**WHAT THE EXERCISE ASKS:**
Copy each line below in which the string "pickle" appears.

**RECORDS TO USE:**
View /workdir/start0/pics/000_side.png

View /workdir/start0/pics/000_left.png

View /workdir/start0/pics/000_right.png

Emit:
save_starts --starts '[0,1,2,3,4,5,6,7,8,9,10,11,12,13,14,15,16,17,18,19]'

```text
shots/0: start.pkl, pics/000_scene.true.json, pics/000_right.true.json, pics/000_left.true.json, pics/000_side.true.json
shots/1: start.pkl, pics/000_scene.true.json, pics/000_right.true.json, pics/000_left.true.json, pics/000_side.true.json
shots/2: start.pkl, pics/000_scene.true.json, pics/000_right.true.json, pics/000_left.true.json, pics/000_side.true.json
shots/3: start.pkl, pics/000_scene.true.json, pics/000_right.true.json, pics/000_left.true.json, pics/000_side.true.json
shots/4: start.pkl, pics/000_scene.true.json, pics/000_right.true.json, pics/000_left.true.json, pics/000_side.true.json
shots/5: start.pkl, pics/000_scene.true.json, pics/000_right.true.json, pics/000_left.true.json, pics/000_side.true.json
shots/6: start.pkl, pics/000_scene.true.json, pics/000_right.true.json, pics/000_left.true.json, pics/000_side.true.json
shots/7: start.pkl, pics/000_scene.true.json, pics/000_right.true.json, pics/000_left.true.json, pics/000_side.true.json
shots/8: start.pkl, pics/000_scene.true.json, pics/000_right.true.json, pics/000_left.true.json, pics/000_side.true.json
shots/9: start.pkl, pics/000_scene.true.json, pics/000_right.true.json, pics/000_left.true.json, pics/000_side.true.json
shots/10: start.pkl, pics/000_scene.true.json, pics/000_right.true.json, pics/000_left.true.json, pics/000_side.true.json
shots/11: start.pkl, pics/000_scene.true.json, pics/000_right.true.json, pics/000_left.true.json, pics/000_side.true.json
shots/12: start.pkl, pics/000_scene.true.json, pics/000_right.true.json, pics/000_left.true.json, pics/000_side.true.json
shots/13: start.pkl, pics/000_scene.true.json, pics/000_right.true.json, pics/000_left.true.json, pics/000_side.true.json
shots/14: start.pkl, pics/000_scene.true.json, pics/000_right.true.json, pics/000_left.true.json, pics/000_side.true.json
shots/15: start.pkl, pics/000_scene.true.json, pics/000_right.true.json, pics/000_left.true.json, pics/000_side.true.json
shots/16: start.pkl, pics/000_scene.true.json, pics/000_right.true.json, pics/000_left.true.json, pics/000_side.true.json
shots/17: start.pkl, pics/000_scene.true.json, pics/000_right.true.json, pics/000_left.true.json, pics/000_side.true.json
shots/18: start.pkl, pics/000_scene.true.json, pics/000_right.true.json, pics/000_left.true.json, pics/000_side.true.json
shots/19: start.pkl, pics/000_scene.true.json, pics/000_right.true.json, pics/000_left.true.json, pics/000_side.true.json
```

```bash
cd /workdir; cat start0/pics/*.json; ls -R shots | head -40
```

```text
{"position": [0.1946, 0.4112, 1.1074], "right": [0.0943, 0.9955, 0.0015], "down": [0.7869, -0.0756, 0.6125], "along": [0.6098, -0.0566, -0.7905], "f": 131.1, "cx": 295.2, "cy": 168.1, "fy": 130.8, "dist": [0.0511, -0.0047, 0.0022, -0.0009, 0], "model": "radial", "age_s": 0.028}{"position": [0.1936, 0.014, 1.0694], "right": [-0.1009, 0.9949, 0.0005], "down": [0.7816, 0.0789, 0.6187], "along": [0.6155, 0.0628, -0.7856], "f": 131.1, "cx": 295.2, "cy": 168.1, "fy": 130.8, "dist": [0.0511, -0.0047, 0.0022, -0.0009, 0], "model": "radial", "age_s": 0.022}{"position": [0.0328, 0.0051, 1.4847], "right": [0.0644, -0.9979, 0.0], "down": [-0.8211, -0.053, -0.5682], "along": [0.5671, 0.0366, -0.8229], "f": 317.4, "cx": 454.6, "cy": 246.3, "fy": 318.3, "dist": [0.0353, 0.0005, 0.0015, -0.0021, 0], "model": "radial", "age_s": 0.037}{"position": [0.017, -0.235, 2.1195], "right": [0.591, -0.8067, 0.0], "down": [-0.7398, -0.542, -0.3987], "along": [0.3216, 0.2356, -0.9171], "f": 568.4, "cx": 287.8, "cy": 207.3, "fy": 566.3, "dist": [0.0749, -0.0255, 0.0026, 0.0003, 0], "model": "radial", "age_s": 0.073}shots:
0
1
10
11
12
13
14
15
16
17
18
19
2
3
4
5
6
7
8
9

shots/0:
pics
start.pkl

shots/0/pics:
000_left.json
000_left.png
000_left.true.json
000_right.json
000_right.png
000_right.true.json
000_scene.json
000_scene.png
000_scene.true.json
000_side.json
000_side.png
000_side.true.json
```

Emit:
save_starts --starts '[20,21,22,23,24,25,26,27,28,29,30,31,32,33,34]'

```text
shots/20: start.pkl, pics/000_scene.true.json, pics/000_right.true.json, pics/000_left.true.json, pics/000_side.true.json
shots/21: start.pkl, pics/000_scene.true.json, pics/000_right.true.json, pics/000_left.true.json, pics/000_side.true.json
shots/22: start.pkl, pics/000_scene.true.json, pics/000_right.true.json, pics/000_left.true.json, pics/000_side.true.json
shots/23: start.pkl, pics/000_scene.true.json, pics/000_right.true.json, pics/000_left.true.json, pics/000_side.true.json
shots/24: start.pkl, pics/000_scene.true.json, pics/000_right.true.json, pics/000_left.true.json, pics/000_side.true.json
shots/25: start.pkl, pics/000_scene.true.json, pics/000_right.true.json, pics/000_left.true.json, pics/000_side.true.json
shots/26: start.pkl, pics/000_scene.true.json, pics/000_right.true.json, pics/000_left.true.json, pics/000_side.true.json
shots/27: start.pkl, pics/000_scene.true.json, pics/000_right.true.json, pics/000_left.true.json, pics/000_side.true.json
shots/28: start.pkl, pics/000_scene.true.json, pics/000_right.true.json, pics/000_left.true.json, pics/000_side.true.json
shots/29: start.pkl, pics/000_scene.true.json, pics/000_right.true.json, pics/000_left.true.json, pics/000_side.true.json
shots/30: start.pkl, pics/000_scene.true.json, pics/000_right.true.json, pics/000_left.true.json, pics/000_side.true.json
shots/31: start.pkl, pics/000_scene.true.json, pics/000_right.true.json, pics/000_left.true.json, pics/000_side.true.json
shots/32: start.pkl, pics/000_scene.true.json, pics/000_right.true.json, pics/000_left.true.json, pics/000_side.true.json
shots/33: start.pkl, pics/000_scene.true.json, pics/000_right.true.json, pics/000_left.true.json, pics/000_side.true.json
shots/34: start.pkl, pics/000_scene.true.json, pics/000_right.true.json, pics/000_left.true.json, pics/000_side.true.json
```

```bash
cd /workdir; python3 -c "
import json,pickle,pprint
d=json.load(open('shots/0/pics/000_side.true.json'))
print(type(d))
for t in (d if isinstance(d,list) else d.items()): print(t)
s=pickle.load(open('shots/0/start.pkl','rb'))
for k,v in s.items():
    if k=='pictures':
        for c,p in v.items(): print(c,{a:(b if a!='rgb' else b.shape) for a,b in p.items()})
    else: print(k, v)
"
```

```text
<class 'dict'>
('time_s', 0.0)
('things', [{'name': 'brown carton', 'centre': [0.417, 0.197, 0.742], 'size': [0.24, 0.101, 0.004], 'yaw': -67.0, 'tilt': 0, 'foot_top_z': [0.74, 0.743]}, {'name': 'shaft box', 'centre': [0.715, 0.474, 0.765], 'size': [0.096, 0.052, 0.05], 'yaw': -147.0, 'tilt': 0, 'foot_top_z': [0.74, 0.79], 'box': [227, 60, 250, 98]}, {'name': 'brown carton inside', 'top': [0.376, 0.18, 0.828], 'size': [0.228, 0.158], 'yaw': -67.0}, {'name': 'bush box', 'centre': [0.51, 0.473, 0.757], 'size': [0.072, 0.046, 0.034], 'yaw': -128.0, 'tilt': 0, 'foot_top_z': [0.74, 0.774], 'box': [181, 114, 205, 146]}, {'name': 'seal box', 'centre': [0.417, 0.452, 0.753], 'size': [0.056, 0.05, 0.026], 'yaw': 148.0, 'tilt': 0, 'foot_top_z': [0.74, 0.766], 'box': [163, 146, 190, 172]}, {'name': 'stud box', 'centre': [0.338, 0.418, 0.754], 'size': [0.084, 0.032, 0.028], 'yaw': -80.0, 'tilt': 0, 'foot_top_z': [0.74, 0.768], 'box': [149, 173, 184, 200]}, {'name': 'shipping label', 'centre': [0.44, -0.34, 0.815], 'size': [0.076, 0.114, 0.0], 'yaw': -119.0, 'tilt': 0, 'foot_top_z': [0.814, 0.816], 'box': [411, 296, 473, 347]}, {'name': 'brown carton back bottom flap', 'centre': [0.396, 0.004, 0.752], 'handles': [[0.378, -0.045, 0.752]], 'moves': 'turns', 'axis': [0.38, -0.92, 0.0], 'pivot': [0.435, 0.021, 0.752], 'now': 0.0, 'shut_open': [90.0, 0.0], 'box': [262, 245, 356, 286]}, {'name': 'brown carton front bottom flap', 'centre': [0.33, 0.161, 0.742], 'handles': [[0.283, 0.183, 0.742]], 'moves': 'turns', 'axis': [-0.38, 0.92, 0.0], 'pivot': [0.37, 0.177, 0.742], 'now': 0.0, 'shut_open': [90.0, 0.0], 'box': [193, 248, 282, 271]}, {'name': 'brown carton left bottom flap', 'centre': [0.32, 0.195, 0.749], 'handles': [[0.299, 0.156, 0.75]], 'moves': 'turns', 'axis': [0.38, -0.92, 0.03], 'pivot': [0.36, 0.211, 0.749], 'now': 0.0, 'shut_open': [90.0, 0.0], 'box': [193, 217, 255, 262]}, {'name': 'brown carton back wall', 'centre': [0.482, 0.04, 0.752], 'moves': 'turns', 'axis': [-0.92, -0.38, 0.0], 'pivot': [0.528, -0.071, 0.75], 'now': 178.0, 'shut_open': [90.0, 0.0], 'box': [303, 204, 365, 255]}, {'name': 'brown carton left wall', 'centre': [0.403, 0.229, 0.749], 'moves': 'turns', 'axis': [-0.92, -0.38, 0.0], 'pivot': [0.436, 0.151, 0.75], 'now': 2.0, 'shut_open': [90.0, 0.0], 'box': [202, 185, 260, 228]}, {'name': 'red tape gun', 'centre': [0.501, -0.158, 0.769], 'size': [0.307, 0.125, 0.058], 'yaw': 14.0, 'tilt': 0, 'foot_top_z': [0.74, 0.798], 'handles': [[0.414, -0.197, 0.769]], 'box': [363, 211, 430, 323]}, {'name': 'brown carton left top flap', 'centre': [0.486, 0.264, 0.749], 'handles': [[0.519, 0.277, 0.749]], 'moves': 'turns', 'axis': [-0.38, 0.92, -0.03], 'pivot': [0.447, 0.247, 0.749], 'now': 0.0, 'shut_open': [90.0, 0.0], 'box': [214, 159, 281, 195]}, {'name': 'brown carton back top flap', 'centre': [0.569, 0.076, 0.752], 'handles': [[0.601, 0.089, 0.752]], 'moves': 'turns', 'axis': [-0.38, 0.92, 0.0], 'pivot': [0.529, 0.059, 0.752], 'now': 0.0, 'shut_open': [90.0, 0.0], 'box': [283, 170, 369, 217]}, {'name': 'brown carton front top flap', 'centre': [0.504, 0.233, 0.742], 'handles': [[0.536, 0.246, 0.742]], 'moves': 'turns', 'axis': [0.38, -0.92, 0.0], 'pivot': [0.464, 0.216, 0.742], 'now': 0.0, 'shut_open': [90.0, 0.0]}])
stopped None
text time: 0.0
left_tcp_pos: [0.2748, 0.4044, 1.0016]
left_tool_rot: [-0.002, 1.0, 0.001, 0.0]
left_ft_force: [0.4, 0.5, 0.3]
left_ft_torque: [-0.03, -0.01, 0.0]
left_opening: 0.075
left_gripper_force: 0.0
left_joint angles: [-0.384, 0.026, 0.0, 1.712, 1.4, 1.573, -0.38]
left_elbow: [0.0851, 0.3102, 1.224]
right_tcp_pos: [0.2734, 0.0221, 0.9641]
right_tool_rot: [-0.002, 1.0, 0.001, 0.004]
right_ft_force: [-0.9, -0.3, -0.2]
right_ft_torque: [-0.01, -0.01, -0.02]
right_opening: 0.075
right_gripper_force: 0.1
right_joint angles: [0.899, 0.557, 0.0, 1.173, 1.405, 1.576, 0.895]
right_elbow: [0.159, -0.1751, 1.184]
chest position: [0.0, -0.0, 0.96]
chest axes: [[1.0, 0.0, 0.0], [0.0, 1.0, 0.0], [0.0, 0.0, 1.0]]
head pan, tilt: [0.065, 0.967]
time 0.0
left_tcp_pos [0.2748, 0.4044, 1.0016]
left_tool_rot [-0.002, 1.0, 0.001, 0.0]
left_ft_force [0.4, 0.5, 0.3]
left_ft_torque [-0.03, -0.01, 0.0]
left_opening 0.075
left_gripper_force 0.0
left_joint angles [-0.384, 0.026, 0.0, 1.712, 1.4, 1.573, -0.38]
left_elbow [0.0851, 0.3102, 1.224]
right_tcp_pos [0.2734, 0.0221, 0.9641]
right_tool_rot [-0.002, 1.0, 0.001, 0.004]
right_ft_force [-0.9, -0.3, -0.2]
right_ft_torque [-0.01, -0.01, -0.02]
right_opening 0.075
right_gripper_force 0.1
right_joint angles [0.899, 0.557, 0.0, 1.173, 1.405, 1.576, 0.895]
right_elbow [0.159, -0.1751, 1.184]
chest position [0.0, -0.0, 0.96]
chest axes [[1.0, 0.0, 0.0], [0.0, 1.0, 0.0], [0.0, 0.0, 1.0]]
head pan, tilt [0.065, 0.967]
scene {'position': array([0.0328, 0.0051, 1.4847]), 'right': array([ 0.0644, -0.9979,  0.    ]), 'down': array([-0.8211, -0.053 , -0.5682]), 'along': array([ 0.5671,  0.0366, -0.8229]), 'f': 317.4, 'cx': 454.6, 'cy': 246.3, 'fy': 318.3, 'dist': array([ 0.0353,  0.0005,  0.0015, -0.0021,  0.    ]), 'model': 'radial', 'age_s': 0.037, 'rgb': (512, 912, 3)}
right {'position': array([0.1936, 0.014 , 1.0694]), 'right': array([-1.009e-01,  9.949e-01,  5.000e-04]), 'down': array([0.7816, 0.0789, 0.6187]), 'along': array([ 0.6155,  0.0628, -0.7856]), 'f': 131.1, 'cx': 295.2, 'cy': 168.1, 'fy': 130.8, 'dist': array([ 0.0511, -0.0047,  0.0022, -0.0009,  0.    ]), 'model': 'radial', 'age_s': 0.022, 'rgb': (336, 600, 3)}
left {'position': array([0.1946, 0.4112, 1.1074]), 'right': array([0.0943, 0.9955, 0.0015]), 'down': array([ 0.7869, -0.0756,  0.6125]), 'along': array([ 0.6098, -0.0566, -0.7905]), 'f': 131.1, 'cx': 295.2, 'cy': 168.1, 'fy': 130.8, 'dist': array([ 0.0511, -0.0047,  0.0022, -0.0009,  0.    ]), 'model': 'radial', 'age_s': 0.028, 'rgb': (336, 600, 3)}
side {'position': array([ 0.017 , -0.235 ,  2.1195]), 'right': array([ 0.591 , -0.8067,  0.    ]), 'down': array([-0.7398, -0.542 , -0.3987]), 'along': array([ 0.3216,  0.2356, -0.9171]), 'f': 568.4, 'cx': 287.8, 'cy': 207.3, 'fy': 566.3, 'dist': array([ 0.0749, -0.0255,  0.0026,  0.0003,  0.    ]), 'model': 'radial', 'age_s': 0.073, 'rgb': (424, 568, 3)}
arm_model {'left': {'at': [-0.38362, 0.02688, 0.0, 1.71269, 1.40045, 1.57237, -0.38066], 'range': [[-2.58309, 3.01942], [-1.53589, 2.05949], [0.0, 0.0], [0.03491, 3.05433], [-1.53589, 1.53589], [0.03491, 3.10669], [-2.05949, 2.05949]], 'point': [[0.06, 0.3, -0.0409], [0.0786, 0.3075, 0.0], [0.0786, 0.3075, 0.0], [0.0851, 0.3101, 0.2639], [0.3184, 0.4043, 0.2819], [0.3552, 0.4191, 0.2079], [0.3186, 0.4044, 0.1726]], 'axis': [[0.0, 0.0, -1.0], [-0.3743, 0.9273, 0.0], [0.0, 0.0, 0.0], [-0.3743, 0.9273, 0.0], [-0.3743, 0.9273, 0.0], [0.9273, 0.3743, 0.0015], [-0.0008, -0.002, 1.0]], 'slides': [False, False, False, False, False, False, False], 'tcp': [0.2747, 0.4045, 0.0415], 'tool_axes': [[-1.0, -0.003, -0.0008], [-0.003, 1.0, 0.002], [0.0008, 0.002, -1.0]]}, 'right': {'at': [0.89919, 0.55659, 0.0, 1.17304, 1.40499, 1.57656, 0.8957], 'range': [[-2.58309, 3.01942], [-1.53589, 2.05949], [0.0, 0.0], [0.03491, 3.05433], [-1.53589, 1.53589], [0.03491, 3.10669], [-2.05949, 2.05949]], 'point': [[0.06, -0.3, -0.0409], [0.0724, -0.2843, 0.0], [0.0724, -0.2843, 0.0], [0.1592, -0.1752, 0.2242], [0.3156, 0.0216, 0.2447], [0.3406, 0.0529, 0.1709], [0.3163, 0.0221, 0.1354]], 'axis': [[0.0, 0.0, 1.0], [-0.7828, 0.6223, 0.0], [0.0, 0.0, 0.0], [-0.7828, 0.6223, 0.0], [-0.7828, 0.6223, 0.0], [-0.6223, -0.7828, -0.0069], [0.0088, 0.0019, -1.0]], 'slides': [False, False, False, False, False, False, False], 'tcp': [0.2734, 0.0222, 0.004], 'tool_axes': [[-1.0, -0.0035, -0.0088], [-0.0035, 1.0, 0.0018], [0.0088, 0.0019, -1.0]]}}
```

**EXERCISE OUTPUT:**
import json,pickle,pprint
s=pickle.load(open('shots/0/start.pkl','rb'))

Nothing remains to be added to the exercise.